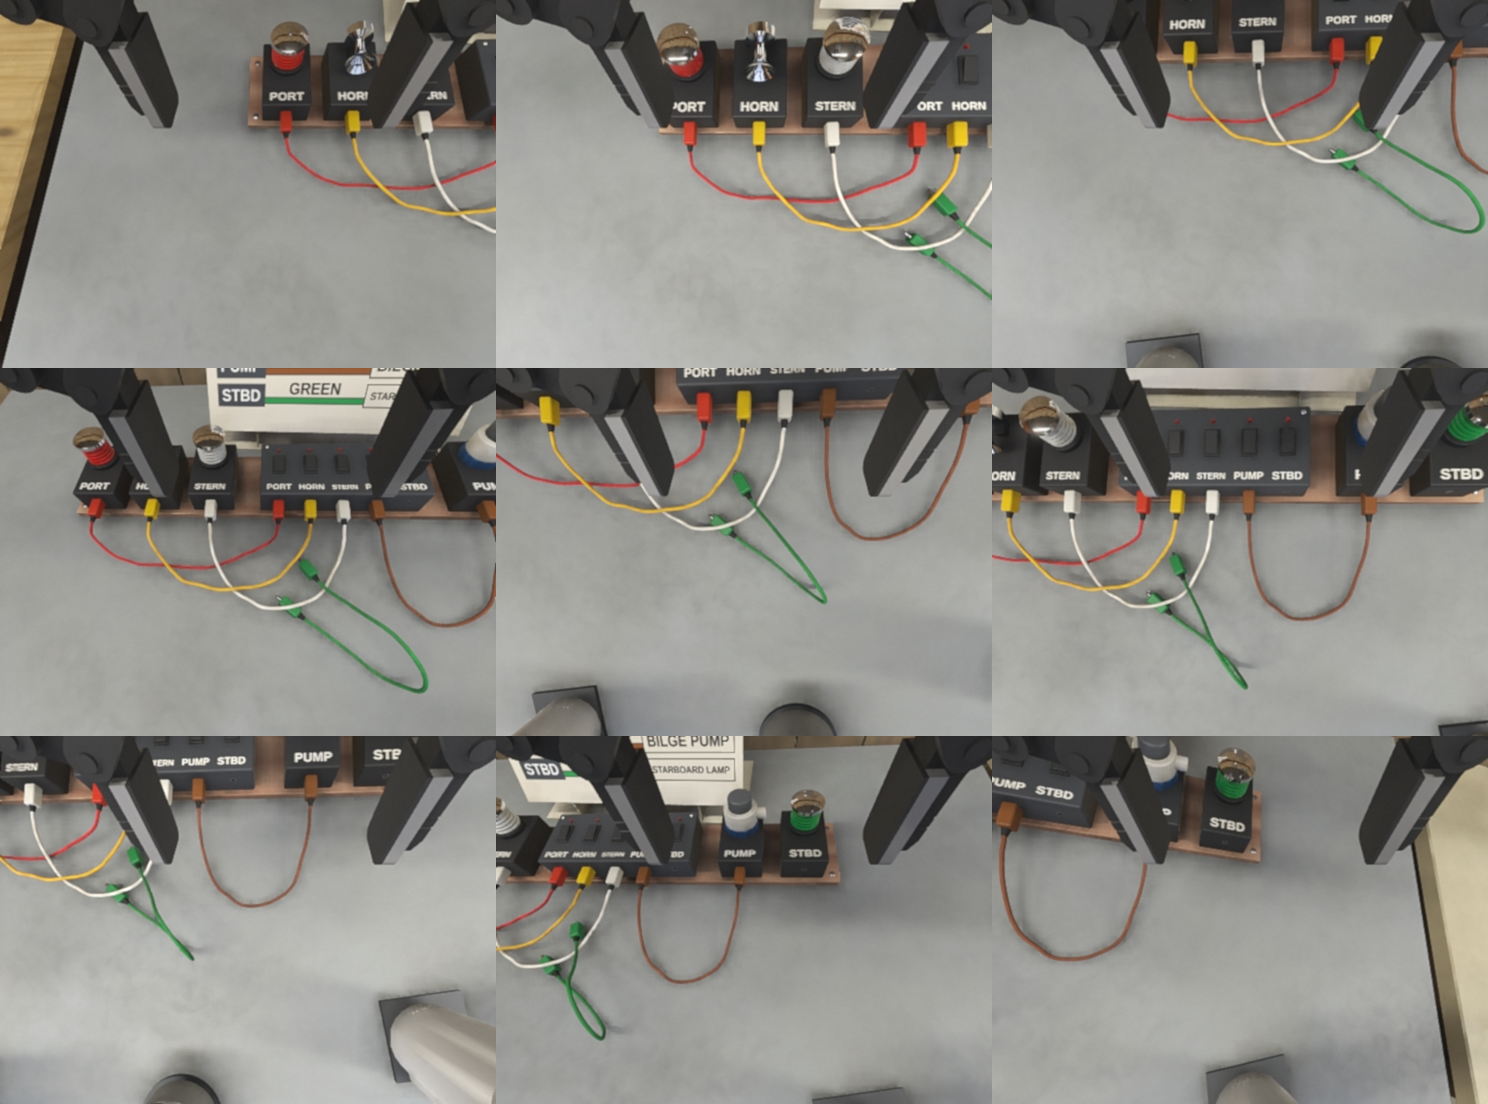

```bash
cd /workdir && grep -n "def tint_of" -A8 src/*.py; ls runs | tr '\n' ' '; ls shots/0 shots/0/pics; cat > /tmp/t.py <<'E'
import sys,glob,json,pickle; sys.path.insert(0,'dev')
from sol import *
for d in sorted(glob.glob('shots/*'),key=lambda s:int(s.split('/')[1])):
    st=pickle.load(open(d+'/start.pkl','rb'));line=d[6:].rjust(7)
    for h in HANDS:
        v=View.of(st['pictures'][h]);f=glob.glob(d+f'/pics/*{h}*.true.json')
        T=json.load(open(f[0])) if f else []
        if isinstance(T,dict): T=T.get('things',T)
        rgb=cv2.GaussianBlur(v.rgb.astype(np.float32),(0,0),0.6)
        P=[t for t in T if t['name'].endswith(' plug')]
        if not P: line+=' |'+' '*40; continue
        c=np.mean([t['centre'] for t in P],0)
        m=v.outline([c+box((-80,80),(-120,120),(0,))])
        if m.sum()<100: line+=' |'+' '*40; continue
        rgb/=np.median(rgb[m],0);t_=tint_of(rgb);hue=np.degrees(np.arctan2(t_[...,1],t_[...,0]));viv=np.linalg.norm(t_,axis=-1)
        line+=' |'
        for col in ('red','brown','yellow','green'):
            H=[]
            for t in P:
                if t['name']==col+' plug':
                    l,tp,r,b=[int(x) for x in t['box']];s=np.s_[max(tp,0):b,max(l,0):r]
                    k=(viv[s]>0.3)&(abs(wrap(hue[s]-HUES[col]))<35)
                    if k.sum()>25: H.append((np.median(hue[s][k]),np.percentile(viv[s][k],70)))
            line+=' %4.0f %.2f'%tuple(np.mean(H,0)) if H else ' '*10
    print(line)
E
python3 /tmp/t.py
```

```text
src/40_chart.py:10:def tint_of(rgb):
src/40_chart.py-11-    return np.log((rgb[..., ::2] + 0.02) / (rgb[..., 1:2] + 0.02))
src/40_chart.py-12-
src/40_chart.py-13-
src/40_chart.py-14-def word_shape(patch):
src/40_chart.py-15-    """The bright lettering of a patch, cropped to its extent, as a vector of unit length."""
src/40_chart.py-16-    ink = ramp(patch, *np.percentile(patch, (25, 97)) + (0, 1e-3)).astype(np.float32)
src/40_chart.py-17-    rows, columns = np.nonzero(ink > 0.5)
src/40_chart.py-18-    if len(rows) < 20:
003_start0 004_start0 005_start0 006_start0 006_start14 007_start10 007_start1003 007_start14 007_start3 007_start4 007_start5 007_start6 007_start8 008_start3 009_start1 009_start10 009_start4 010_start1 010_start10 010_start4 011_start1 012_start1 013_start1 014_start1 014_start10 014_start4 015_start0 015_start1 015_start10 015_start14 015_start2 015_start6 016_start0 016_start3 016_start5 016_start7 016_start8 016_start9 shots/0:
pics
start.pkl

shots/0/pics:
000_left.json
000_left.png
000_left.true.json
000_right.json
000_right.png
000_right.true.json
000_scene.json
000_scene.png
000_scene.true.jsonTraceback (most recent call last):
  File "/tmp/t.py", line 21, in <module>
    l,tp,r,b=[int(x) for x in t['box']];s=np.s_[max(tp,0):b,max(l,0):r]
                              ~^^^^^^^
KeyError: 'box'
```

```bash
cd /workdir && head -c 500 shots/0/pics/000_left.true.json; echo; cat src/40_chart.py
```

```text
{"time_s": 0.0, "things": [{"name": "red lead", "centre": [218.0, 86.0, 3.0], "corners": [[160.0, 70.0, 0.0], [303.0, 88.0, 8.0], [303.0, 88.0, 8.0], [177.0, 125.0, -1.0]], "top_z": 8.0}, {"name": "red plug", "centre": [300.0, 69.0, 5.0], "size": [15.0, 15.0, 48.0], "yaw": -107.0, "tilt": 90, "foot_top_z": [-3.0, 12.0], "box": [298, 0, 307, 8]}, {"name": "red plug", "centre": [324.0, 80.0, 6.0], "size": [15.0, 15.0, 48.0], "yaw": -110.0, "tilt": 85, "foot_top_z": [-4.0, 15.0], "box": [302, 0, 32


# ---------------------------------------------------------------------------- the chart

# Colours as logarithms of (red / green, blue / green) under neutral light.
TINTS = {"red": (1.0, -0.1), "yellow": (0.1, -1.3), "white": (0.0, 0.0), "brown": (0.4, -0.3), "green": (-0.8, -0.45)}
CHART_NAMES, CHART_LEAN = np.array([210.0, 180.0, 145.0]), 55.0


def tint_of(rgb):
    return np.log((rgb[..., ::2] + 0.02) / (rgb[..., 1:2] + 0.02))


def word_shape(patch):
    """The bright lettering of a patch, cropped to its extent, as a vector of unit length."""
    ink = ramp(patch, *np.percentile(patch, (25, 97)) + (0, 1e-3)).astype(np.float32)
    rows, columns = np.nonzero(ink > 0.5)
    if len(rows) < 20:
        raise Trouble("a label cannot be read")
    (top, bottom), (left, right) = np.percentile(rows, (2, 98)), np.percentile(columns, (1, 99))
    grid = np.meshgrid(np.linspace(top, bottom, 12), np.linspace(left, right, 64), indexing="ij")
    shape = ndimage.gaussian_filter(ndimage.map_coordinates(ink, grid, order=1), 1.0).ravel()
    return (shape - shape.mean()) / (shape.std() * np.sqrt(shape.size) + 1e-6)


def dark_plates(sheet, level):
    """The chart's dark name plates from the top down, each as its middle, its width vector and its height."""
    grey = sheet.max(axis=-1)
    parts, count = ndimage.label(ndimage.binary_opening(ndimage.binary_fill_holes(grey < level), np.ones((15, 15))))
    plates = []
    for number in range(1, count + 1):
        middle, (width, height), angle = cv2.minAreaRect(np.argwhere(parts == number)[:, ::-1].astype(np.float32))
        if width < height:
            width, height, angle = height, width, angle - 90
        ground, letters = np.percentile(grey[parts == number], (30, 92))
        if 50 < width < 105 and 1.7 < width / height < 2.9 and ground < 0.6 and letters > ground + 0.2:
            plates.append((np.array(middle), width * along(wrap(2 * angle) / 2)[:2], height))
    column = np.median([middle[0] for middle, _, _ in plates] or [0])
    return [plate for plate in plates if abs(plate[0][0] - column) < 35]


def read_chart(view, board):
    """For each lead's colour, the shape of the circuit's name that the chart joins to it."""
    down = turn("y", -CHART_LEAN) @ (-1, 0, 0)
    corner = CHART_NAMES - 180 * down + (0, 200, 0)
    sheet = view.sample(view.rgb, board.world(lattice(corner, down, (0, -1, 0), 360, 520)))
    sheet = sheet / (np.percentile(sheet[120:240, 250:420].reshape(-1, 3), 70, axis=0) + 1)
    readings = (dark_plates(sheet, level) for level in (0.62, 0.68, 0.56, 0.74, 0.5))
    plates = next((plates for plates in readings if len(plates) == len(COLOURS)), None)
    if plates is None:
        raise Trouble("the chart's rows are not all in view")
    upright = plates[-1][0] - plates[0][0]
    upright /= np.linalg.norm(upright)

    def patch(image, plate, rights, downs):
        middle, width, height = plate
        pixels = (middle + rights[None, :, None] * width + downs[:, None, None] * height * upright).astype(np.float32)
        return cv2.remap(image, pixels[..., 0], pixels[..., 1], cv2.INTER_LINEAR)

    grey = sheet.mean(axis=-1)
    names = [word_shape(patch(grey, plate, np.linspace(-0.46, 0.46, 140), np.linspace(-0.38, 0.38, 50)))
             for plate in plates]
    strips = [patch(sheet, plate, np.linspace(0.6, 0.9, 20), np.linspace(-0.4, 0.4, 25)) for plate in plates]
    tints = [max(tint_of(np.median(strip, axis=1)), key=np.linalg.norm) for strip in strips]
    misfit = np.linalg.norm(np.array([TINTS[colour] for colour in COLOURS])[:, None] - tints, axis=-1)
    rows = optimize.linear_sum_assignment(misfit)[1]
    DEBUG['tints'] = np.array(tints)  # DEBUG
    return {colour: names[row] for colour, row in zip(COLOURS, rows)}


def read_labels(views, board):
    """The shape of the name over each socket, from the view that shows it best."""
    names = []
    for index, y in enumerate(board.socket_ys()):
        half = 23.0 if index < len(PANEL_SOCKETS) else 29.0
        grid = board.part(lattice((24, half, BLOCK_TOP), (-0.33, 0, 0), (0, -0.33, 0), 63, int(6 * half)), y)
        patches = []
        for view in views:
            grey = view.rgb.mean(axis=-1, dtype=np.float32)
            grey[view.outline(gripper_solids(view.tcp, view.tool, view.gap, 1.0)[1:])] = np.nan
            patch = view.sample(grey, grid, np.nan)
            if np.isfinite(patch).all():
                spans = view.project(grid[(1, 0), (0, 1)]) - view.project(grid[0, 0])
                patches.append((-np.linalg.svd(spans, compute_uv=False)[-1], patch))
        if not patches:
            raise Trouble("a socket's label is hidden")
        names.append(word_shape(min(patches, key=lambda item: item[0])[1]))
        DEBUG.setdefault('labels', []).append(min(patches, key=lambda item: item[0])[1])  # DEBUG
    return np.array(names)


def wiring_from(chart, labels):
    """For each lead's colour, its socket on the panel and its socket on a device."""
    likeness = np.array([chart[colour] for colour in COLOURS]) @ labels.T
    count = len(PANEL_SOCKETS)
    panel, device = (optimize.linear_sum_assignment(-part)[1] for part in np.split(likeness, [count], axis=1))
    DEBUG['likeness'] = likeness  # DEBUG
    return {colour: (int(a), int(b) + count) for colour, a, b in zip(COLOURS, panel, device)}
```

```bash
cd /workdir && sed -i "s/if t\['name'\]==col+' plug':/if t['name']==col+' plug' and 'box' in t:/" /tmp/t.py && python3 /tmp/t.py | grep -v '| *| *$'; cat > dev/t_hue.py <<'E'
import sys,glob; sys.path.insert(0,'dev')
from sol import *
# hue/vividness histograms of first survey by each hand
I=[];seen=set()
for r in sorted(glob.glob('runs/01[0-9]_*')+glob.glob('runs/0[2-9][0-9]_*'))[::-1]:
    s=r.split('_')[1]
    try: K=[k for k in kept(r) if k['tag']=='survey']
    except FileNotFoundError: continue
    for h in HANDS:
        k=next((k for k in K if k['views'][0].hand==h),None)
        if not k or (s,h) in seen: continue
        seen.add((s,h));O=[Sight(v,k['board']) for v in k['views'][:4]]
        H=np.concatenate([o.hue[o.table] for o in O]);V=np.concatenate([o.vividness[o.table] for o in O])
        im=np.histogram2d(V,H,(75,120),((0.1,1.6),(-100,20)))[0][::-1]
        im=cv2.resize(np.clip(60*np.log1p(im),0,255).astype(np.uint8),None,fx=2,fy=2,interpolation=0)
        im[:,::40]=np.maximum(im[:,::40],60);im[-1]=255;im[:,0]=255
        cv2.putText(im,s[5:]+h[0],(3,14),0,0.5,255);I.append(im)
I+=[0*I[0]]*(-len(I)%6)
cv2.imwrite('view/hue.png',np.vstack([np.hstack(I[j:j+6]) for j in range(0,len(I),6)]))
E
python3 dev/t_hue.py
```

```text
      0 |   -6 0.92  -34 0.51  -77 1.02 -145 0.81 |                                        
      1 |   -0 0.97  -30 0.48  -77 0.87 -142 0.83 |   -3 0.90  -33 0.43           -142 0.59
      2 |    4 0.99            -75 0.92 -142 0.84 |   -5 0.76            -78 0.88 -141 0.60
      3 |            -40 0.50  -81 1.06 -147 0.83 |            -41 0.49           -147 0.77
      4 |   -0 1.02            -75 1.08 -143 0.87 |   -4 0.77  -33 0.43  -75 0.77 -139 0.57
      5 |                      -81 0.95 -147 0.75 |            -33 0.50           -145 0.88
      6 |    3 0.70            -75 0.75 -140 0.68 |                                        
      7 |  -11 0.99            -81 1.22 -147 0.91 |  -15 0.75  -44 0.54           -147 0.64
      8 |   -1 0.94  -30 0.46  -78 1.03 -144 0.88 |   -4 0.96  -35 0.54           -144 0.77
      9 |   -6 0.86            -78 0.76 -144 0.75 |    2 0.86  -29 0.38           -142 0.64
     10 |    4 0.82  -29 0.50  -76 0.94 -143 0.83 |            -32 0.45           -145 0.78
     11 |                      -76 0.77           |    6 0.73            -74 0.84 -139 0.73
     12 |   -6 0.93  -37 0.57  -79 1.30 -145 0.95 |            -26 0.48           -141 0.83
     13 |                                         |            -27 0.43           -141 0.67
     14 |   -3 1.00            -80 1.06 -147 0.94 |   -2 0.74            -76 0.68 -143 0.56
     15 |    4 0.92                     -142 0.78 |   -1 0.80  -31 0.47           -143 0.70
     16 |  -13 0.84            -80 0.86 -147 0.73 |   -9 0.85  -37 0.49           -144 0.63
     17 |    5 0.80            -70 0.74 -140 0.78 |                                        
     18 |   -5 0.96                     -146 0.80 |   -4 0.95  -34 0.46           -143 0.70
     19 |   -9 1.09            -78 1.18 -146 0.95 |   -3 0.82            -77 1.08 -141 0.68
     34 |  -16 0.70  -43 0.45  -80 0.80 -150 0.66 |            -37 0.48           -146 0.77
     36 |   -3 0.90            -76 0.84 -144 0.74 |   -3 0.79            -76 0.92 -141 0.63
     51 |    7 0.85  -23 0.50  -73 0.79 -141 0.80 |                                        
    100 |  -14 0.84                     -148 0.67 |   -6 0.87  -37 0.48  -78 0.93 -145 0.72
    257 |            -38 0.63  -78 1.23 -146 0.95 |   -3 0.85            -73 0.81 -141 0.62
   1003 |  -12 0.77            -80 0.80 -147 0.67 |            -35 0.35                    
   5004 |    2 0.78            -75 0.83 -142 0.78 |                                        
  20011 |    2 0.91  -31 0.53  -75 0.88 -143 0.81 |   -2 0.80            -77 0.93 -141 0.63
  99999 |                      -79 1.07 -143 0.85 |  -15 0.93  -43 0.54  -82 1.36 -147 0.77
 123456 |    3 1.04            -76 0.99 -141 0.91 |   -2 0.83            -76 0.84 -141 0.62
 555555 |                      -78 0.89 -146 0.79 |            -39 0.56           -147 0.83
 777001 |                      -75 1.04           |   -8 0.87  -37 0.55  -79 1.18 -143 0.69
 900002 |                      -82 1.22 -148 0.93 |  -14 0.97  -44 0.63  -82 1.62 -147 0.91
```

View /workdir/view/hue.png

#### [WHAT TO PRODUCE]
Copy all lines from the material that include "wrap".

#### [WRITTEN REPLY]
                    k=(viv[s]>0.3)&(abs(wrap(hue[s]-HUES[col]))<35)
            plates.append((np.array(middle), width * along(wrap(2 * angle) / 2)[:2], height))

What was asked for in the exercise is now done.